BMW et Toyota s'allient pour une voiture H2 enfin commercialisable

L’alliance entre Toyota et BMW s’intensifie. Cette nouvelle relation remet en lumière une technologie qui fait débat depuis des décennies, la pile à combustible (PAC). BMW aura accès à la technologie de PAC de Toyota. Ceci marque la fin de la collaboration entre BMW et GM (General Motors) sur la PAC - les deux entreprises ne collaborent désormais plus sur le sujet. Essayons de porter à présent un autre regard sur la situation.

Toyota est très en avance sur la technologie de PAC. L’entreprise fait rouler des voitures à pile à combustible hybrides (FCHV, Fuel Cell Hybrid Vehicles) depuis dix ans. En 2009, Toyota lance son FCHV-adv, un tout terrain avec la technologie hybride de la Toyota Prius connectée à une pile à combustible de 90kW. La voiture a tout juste été testée il y a quelques mois sur les terres de Torrance en Californie. Excepté une conduite étrangement silencieuse du tout terrain, la promenade était sans grande surprise.

Avec un réservoir d’hydrogène plein, nous aurions pu faire la route jusqu’à San Francisco et plus encore [ndlr plus de 630km], pas d’inquiétudes de ce côté-là. Les véhicules à hydrogène ont tous les avantages d’un véhicule sur batteries, c'est-à-dire zéro émissions (la PAC produit de l’eau), et quasiment aucun de ses inconvénients.

Si vous voulez conduire un véhicule à zéro émission de CO2 au pot d’échappement, vous avez le choix entre les batteries ou les piles à combustibles. Une PAC est tout simplement une batterie.

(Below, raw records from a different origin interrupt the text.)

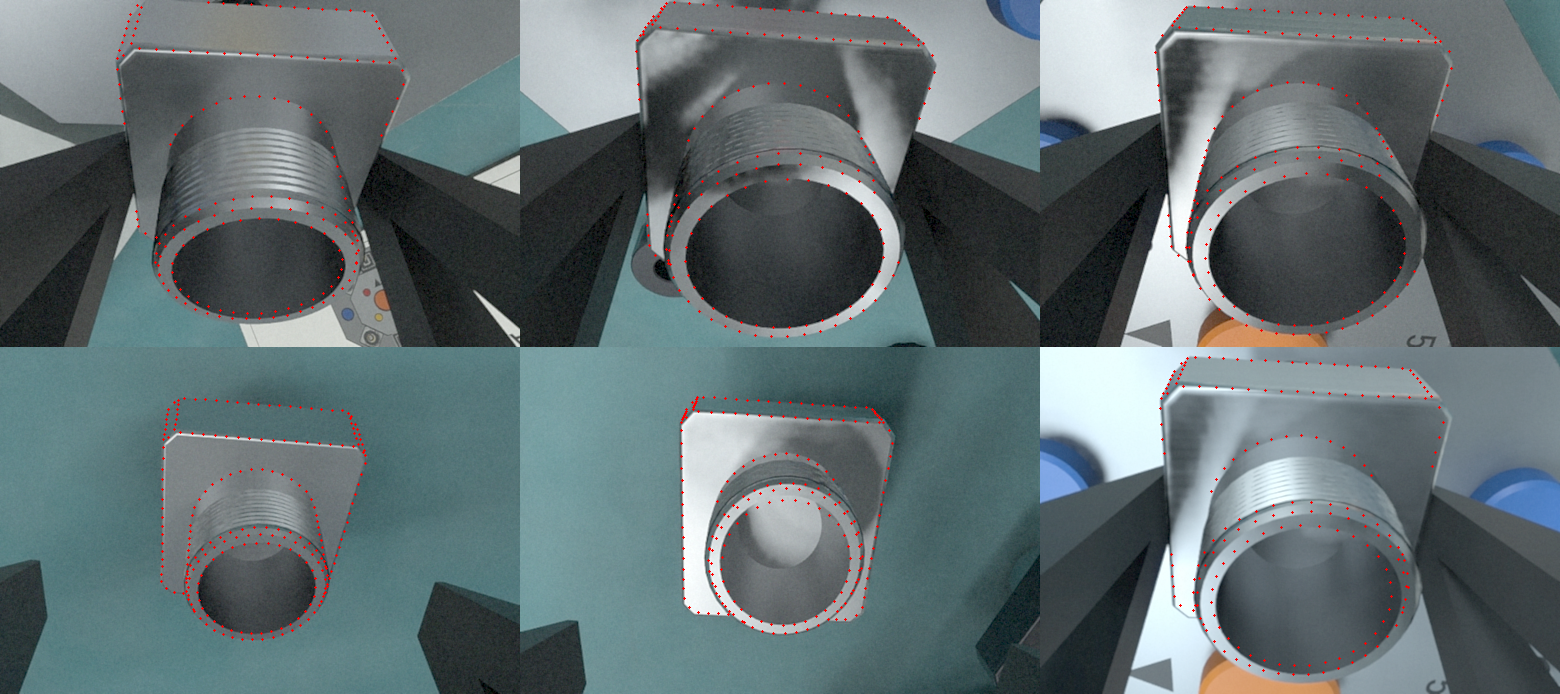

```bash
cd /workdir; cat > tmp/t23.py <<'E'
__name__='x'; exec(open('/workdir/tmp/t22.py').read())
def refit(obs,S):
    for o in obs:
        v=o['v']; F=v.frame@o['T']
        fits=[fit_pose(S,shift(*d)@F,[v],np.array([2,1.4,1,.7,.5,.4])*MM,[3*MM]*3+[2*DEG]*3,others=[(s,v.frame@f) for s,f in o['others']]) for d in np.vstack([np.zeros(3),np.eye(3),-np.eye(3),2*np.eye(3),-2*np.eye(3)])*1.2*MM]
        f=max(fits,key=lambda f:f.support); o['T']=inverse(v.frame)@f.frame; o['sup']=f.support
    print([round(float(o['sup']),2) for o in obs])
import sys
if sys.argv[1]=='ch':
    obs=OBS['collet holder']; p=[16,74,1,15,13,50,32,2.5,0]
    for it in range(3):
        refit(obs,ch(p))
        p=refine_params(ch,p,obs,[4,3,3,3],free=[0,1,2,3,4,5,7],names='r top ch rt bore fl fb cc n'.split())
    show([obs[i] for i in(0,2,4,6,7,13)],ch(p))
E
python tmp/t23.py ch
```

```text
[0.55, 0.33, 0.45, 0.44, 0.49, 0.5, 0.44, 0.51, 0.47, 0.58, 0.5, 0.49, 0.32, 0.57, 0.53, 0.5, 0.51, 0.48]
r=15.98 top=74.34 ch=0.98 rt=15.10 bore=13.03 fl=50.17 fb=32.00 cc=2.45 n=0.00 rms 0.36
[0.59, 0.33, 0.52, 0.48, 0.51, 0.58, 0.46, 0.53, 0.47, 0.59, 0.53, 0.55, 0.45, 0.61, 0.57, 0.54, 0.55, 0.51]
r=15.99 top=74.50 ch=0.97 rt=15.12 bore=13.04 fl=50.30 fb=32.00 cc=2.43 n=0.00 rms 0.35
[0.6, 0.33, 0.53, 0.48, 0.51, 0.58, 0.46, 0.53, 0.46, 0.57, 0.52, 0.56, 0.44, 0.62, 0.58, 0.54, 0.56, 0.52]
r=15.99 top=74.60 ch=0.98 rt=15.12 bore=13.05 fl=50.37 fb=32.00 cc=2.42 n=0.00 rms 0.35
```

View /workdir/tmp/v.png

Les deux systèmes utilisent une réaction chimique pour produire de l’électricité. Lorsque les produits chimiques de la batterie sont épuisés, vous devez la recharger ou la jeter. Les produits chimiques de la PAC sont l’hydrogène et l’oxygène. Vous fournissez l’hydrogène. La PAC utilise gratuitement l’oxygène de l’air pour produire de l’électricité et de l’eau (H2O).

Les partisans de la technologie affirment que du « puit à la roue », les PAC induisent moins d’émissions que les batteries. Faire le plein du réservoir ne devrait pas prendre plus de temps qu’avec du sans plomb. Rendez-vous ensuite pour le prochain arrêt dans 600km.

Malgré les quelques rumeurs que l’on entend de temps à autres, à propos d’une nouvelle avancée dans la technologie des batteries, le seul moyen aujourd’hui d'améliorer l’autonomie des voitures à batteries, est simplement d’ajouter de nouvelles batteries. Mais cela devient très vite inutile car chaque batterie ajoutée implique du poids en plus. Il faut donc des freins de plus grande dimension, un moteur plus puissant, un châssis plus solide pour porter la masse, et au final de nouvelles batteries. Et plus que tout, cela devient atrocement cher.

De la même façon que l’électricité, l’hydrogène n’est pas un moyen de produire de l’énergie, c’est un moyen pour la transporter. Et il  peut être produit par toutes les sources d’électricité.

Pourquoi donc, ne sommes-nous pas en train de rouler avec des véhicules à hydrogène aujourd’hui? Il y a un certain nombre de challenges technologiques, mais comme l’indiquait l’an dernier, Satoshi Ogiso, Ingénieur en Chef chez Toyota, ils ont tous été surmontés. Le seul problème auquel Ogiso est confronté à présent, c’est l’argent.

« Pour nous, la seule problématique restante dans l’avenir des véhicules à PAC, c’est le coût de production à grande échelle » - Satoshi Ogiso

La technologie actuelle de pile à combustible est encombrante, lourde et chère. Avec suffisamment d’ampleur, la taille et le prix du système peut être réduits considérablement. Toyota prévoit de lancer un véhicule à PAC commercial en 2015. Mais il sera toujours cher, le Nikkei le chiffre à 5 millions de yen (50 000€). D’ici 2012, Ogiso prévoit que les voitures à hydrogène seront enfin abordables.